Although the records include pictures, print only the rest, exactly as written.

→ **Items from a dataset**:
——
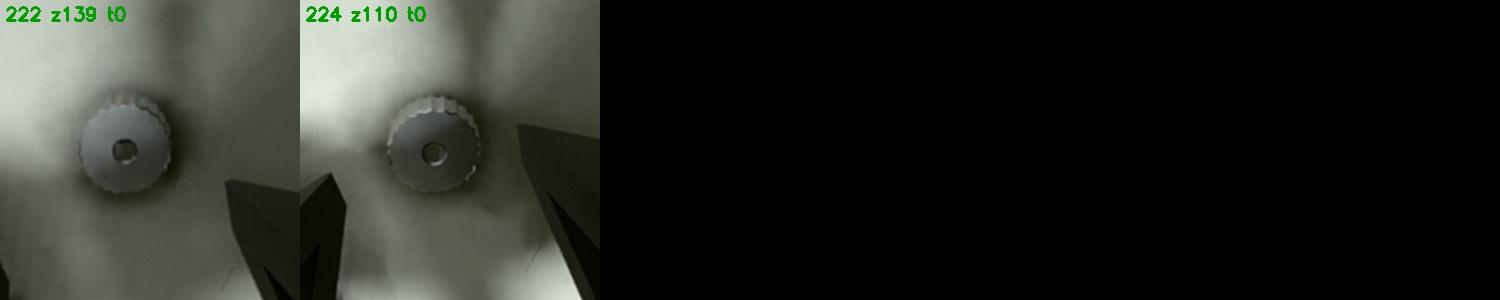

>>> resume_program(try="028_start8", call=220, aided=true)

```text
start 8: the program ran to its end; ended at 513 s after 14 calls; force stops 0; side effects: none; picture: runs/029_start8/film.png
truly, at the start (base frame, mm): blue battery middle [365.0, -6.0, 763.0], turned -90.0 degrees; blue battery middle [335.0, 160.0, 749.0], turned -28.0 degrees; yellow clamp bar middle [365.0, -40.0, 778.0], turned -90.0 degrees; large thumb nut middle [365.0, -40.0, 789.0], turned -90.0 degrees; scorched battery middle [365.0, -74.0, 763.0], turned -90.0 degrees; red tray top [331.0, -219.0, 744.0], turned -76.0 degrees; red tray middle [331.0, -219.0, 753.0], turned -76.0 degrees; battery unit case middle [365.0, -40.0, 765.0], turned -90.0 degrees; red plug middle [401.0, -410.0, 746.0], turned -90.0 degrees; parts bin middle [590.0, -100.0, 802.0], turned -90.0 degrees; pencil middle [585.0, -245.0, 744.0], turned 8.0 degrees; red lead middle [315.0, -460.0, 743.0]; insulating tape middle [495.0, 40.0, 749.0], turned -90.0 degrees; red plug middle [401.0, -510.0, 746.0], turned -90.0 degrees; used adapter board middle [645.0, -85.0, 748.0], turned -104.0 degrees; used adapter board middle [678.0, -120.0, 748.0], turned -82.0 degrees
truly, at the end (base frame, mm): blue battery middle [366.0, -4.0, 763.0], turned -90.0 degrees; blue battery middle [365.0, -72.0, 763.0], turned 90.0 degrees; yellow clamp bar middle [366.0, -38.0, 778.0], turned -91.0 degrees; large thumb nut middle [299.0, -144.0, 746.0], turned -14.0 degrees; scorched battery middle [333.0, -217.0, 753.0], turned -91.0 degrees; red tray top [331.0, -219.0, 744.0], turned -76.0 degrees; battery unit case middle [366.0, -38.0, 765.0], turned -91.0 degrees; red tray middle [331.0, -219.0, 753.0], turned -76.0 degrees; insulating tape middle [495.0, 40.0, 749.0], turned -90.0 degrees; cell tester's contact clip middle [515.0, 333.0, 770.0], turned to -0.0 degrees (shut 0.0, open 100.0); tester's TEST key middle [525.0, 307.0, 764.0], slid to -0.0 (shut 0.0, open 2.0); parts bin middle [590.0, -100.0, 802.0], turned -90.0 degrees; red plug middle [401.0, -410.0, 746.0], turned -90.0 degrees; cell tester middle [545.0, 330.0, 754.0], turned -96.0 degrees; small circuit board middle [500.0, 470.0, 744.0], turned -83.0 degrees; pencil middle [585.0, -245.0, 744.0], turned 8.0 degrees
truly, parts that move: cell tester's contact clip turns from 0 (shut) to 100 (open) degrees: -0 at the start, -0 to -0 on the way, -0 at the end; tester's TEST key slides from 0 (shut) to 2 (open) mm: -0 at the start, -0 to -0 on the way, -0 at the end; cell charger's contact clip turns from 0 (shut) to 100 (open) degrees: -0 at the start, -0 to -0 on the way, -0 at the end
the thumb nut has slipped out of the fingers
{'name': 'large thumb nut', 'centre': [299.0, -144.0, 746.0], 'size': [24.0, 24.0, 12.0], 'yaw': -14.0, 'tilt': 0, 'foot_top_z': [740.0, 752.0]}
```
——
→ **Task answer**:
>>> resume_program(try="028_start8", call=220, aided=true)

```text
start 8: the program ran to its end; ended at 513 s after 14 calls; force stops 0; side effects: none; picture: runs/029_start8/film.png
truly, at the start (base frame, mm): blue battery middle [365.0, -6.0, 763.0], turned -90.0 degrees; blue battery middle [335.0, 160.0, 749.0], turned -28.0 degrees; yellow clamp bar middle [365.0, -40.0, 778.0], turned -90.0 degrees; large thumb nut middle [365.0, -40.0, 789.0], turned -90.0 degrees; scorched battery middle [365.0, -74.0, 763.0], turned -90.0 degrees; red tray top [331.0, -219.0, 744.0], turned -76.0 degrees; red tray middle [331.0, -219.0, 753.0], turned -76.0 degrees; battery unit case middle [365.0, -40.0, 765.0], turned -90.0 degrees; red plug middle [401.0, -410.0, 746.0], turned -90.0 degrees; parts bin middle [590.0, -100.0, 802.0], turned -90.0 degrees; pencil middle [585.0, -245.0, 744.0], turned 8.0 degrees; red lead middle [315.0, -460.0, 743.0]; insulating tape middle [495.0, 40.0, 749.0], turned -90.0 degrees; red plug middle [401.0, -510.0, 746.0], turned -90.0 degrees; used adapter board middle [645.0, -85.0, 748.0], turned -104.0 degrees; used adapter board middle [678.0, -120.0, 748.0], turned -82.0 degrees
truly, at the end (base frame, mm): blue battery middle [366.0, -4.0, 763.0], turned -90.0 degrees; blue battery middle [365.0, -72.0, 763.0], turned 90.0 degrees; yellow clamp bar middle [366.0, -38.0, 778.0], turned -91.0 degrees; large thumb nut middle [299.0, -144.0, 746.0], turned -14.0 degrees; scorched battery middle [333.0, -217.0, 753.0], turned -91.0 degrees; red tray top [331.0, -219.0, 744.0], turned -76.0 degrees; battery unit case middle [366.0, -38.0, 765.0], turned -91.0 degrees; red tray middle [331.0, -219.0, 753.0], turned -76.0 degrees; insulating tape middle [495.0, 40.0, 749.0], turned -90.0 degrees; cell tester's contact clip middle [515.0, 333.0, 770.0], turned to -0.0 degrees (shut 0.0, open 100.0); tester's TEST key middle [525.0, 307.0, 764.0], slid to -0.0 (shut 0.0, open 2.0); parts bin middle [590.0, -100.0, 802.0], turned -90.0 degrees; red plug middle [401.0, -410.0, 746.0], turned -90.0 degrees; cell tester middle [545.0, 330.0, 754.0], turned -96.0 degrees; small circuit board middle [500.0, 470.0, 744.0], turned -83.0 degrees; pencil middle [585.0, -245.0, 744.0], turned 8.0 degrees
truly, parts that move: cell tester's contact clip turns from 0 (shut) to 100 (open) degrees: -0 at the start, -0 to -0 on the way, -0 at the end; tester's TEST key slides from 0 (shut) to 2 (open) mm: -0 at the start, -0 to -0 on the way, -0 at the end; cell charger's contact clip turns from 0 (shut) to 100 (open) degrees: -0 at the start, -0 to -0 on the way, -0 at the end
the thumb nut has slipped out of the fingers
{'name': 'large thumb nut', 'centre': [299.0, -144.0, 746.0], 'size': [24.0, 24.0, 12.0], 'yaw': -14.0, 'tilt': 0, 'foot_top_z': [740.0, 752.0]}
```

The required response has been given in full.